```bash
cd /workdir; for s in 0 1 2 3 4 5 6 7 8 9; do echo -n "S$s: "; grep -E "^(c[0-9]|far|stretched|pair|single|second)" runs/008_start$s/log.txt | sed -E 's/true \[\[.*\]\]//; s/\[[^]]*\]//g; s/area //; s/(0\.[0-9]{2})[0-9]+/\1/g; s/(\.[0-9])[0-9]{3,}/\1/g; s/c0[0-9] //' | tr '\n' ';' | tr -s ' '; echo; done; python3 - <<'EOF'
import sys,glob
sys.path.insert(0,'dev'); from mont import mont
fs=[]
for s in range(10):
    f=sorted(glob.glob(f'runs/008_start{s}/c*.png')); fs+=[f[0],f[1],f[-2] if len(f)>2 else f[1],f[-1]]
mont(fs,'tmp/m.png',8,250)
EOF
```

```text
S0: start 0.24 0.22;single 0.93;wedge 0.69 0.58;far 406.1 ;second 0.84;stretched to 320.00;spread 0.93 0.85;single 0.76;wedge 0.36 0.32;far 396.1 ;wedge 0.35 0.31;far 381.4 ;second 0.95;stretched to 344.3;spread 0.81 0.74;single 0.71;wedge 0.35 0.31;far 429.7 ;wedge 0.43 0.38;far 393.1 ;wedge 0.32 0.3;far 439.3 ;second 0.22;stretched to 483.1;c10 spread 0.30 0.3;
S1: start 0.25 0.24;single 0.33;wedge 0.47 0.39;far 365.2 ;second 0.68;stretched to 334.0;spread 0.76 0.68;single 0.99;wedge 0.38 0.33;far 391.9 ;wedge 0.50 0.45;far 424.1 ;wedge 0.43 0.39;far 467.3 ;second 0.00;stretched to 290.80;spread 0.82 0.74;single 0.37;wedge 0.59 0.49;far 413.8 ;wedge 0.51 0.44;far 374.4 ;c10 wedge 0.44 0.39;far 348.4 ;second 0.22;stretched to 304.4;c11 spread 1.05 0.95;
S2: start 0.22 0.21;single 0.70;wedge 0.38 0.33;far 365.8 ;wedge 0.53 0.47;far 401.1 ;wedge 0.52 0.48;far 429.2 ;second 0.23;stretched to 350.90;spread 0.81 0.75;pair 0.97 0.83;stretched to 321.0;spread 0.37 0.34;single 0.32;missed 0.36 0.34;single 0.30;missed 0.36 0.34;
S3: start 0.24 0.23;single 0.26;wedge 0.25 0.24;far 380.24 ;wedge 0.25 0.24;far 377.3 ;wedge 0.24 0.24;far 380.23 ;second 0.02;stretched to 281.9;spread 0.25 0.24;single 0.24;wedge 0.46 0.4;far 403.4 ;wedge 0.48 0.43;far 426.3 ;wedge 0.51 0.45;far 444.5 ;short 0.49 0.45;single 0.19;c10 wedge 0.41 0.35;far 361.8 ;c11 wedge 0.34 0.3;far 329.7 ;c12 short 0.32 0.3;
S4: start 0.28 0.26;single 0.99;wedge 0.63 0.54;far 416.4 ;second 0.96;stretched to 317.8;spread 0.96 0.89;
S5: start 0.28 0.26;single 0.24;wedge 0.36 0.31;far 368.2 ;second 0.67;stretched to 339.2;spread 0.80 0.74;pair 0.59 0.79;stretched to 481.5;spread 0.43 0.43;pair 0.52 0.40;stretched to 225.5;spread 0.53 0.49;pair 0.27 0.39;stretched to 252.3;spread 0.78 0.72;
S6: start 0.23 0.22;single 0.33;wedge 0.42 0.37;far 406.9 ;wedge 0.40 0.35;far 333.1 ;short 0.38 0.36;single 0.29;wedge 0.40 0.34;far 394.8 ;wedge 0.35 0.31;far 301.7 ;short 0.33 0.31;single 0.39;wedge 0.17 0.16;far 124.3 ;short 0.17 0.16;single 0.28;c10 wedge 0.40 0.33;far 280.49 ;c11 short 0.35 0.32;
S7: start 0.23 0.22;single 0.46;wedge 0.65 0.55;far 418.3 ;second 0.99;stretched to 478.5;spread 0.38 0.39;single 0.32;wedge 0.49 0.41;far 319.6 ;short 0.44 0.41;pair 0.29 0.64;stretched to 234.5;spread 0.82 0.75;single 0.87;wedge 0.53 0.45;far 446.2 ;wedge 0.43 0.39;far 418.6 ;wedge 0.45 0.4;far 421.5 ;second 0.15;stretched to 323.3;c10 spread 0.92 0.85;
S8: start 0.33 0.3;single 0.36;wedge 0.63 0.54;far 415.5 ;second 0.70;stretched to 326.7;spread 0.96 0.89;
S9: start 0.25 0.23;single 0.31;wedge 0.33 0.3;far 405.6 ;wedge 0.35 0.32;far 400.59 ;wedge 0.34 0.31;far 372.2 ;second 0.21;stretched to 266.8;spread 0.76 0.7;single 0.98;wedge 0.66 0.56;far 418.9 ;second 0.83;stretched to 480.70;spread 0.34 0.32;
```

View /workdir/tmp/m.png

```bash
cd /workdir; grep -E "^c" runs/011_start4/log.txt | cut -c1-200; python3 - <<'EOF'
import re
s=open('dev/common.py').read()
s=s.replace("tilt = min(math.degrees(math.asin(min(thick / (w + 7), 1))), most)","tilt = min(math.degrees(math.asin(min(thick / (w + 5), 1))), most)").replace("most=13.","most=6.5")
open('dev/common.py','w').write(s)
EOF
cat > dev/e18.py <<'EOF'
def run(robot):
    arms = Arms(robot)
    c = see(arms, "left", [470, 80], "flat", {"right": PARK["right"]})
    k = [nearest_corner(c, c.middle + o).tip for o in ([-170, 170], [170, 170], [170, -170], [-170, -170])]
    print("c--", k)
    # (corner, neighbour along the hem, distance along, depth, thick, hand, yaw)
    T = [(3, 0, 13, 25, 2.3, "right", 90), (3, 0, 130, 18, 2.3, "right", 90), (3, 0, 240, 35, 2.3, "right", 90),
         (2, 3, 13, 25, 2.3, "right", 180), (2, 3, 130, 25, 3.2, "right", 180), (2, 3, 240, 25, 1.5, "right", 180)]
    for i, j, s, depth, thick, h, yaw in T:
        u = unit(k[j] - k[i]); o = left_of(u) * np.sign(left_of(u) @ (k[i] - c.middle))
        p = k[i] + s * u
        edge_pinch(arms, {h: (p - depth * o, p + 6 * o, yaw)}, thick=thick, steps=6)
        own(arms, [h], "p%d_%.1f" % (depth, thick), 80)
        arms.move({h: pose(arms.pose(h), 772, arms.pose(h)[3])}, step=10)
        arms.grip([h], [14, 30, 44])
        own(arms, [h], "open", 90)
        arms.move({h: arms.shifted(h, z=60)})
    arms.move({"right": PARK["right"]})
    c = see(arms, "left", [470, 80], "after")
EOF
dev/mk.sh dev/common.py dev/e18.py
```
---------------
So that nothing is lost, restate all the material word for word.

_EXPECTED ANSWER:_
```bash
cd /workdir; for s in 0 1 2 3 4 5 6 7 8 9; do echo -n "S$s: "; grep -E "^(c[0-9]|far|stretched|pair|single|second)" runs/008_start$s/log.txt | sed -E 's/true \[\[.*\]\]//; s/\[[^]]*\]//g; s/area //; s/(0\.[0-9]{2})[0-9]+/\1/g; s/(\.[0-9])[0-9]{3,}/\1/g; s/c0[0-9] //' | tr '\n' ';' | tr -s ' '; echo; done; python3 - <<'EOF'
import sys,glob
sys.path.insert(0,'dev'); from mont import mont
fs=[]
for s in range(10):
    f=sorted(glob.glob(f'runs/008_start{s}/c*.png')); fs+=[f[0],f[1],f[-2] if len(f)>2 else f[1],f[-1]]
mont(fs,'tmp/m.png',8,250)
EOF
```

```text
S0: start 0.24 0.22;single 0.93;wedge 0.69 0.58;far 406.1 ;second 0.84;stretched to 320.00;spread 0.93 0.85;single 0.76;wedge 0.36 0.32;far 396.1 ;wedge 0.35 0.31;far 381.4 ;second 0.95;stretched to 344.3;spread 0.81 0.74;single 0.71;wedge 0.35 0.31;far 429.7 ;wedge 0.43 0.38;far 393.1 ;wedge 0.32 0.3;far 439.3 ;second 0.22;stretched to 483.1;c10 spread 0.30 0.3;
S1: start 0.25 0.24;single 0.33;wedge 0.47 0.39;far 365.2 ;second 0.68;stretched to 334.0;spread 0.76 0.68;single 0.99;wedge 0.38 0.33;far 391.9 ;wedge 0.50 0.45;far 424.1 ;wedge 0.43 0.39;far 467.3 ;second 0.00;stretched to 290.80;spread 0.82 0.74;single 0.37;wedge 0.59 0.49;far 413.8 ;wedge 0.51 0.44;far 374.4 ;c10 wedge 0.44 0.39;far 348.4 ;second 0.22;stretched to 304.4;c11 spread 1.05 0.95;
S2: start 0.22 0.21;single 0.70;wedge 0.38 0.33;far 365.8 ;wedge 0.53 0.47;far 401.1 ;wedge 0.52 0.48;far 429.2 ;second 0.23;stretched to 350.90;spread 0.81 0.75;pair 0.97 0.83;stretched to 321.0;spread 0.37 0.34;single 0.32;missed 0.36 0.34;single 0.30;missed 0.36 0.34;
S3: start 0.24 0.23;single 0.26;wedge 0.25 0.24;far 380.24 ;wedge 0.25 0.24;far 377.3 ;wedge 0.24 0.24;far 380.23 ;second 0.02;stretched to 281.9;spread 0.25 0.24;single 0.24;wedge 0.46 0.4;far 403.4 ;wedge 0.48 0.43;far 426.3 ;wedge 0.51 0.45;far 444.5 ;short 0.49 0.45;single 0.19;c10 wedge 0.41 0.35;far 361.8 ;c11 wedge 0.34 0.3;far 329.7 ;c12 short 0.32 0.3;
S4: start 0.28 0.26;single 0.99;wedge 0.63 0.54;far 416.4 ;second 0.96;stretched to 317.8;spread 0.96 0.89;
S5: start 0.28 0.26;single 0.24;wedge 0.36 0.31;far 368.2 ;second 0.67;stretched to 339.2;spread 0.80 0.74;pair 0.59 0.79;stretched to 481.5;spread 0.43 0.43;pair 0.52 0.40;stretched to 225.5;spread 0.53 0.49;pair 0.27 0.39;stretched to 252.3;spread 0.78 0.72;
S6: start 0.23 0.22;single 0.33;wedge 0.42 0.37;far 406.9 ;wedge 0.40 0.35;far 333.1 ;short 0.38 0.36;single 0.29;wedge 0.40 0.34;far 394.8 ;wedge 0.35 0.31;far 301.7 ;short 0.33 0.31;single 0.39;wedge 0.17 0.16;far 124.3 ;short 0.17 0.16;single 0.28;c10 wedge 0.40 0.33;far 280.49 ;c11 short 0.35 0.32;
S7: start 0.23 0.22;single 0.46;wedge 0.65 0.55;far 418.3 ;second 0.99;stretched to 478.5;spread 0.38 0.39;single 0.32;wedge 0.49 0.41;far 319.6 ;short 0.44 0.41;pair 0.29 0.64;stretched to 234.5;spread 0.82 0.75;single 0.87;wedge 0.53 0.45;far 446.2 ;wedge 0.43 0.39;far 418.6 ;wedge 0.45 0.4;far 421.5 ;second 0.15;stretched to 323.3;c10 spread 0.92 0.85;
S8: start 0.33 0.3;single 0.36;wedge 0.63 0.54;far 415.5 ;second 0.70;stretched to 326.7;spread 0.96 0.89;
S9: start 0.25 0.23;single 0.31;wedge 0.33 0.3;far 405.6 ;wedge 0.35 0.32;far 400.59 ;wedge 0.34 0.31;far 372.2 ;second 0.21;stretched to 266.8;spread 0.76 0.7;single 0.98;wedge 0.66 0.56;far 418.9 ;second 0.83;stretched to 480.70;spread 0.34 0.32;
```

View /workdir/tmp/m.png

```bash
cd /workdir; grep -E "^c" runs/011_start4/log.txt | cut -c1-200; python3 - <<'EOF'
import re
s=open('dev/common.py').read()
s=s.replace("tilt = min(math.degrees(math.asin(min(thick / (w + 7), 1))), most)","tilt = min(math.degrees(math.asin(min(thick / (w + 5), 1))), most)").replace("most=13.","most=6.5")
open('dev/common.py','w').write(s)
EOF
cat > dev/e18.py <<'EOF'
def run(robot):
    arms = Arms(robot)
    c = see(arms, "left", [470, 80], "flat", {"right": PARK["right"]})
    k = [nearest_corner(c, c.middle + o).tip for o in ([-170, 170], [170, 170], [170, -170], [-170, -170])]
    print("c--", k)
    # (corner, neighbour along the hem, distance along, depth, thick, hand, yaw)
    T = [(3, 0, 13, 25, 2.3, "right", 90), (3, 0, 130, 18, 2.3, "right", 90), (3, 0, 240, 35, 2.3, "right", 90),
         (2, 3, 13, 25, 2.3, "right", 180), (2, 3, 130, 25, 3.2, "right", 180), (2, 3, 240, 25, 1.5, "right", 180)]
    for i, j, s, depth, thick, h, yaw in T:
        u = unit(k[j] - k[i]); o = left_of(u) * np.sign(left_of(u) @ (k[i] - c.middle))
        p = k[i] + s * u
        edge_pinch(arms, {h: (p - depth * o, p + 6 * o, yaw)}, thick=thick, steps=6)
        own(arms, [h], "p%d_%.1f" % (depth, thick), 80)
        arms.move({h: pose(arms.pose(h), 772, arms.pose(h)[3])}, step=10)
        arms.grip([h], [14, 30, 44])
        own(arms, [h], "open", 90)
        arms.move({h: arms.shifted(h, z=60)})
    arms.move({"right": PARK["right"]})
    c = see(arms, "left", [470, 80], "after")
EOF
dev/mk.sh dev/common.py dev/e18.py
```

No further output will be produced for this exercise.